Spain’s police say that the first criminal groups to operate in Spain were offshoots of the Italian mafia, which moved here in the 1970s as Spain’s economy began opening up.
Typically, these gangs will have created legitimate front companies
Since then, Italy’s four main mafias, the Sicilian Cosa Nostra, the Ndrangheta from Calabria, the Neapolitan Camorra, and the Sacra Corona Unita, from Puglia have all established a strong presence in Spain.
Between 1999 and 2009, a third of all arrests of mafia members took place in Spain. Italian mafias also benefited from Spain’s construction boom: the Italian authorities calculate that it developed the equivalent of some 50 kilometers of Spanish coastline.
Following in the footsteps of the Italians, as Spain became an important logistics and distribution point for drugs shipments into the rest of Europe and an easy place to launder money, Turkish criminal gangs moved here during the 1980s, supplying drugs and weapons. They were soon followed by the Colombian drug cartels, with Spain becoming the main entry point for cocaine into Europe. Since then, say police, the cartels have managed to find other countries in Europe through which to ship drugs.

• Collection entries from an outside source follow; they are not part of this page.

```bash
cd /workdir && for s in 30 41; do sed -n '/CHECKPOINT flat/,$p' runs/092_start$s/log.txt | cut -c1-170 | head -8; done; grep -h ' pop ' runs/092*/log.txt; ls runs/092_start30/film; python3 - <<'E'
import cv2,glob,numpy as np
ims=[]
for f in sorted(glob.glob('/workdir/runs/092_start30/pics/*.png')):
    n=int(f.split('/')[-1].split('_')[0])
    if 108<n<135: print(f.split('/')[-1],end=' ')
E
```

In recent years, Irish criminal gangs have also begun operating from Spain’s Costa del Sol, shipping weapons and drugs throughout Europe.
Rob Wainwright, the director of Europol, describes organized crime as a “multi-million dollar business in Europe and that is growing thanks to the internet and mobile technologies, the proliferation of clandestine global routes and the opportunities that the global economic crisis offers. All this has contributed to the creation of a greater threat.”
Spain also faces a threat from the Colombian peace process, say some experts. “There are between 8,000 and 12,000 former guerrillas who will have no work if the peace process goes ahead,” says one expert. Others point to the growing presence in Spain of members of the Mexican cartels, which are increasing their shipments into this country.
English version by Nick Lyne.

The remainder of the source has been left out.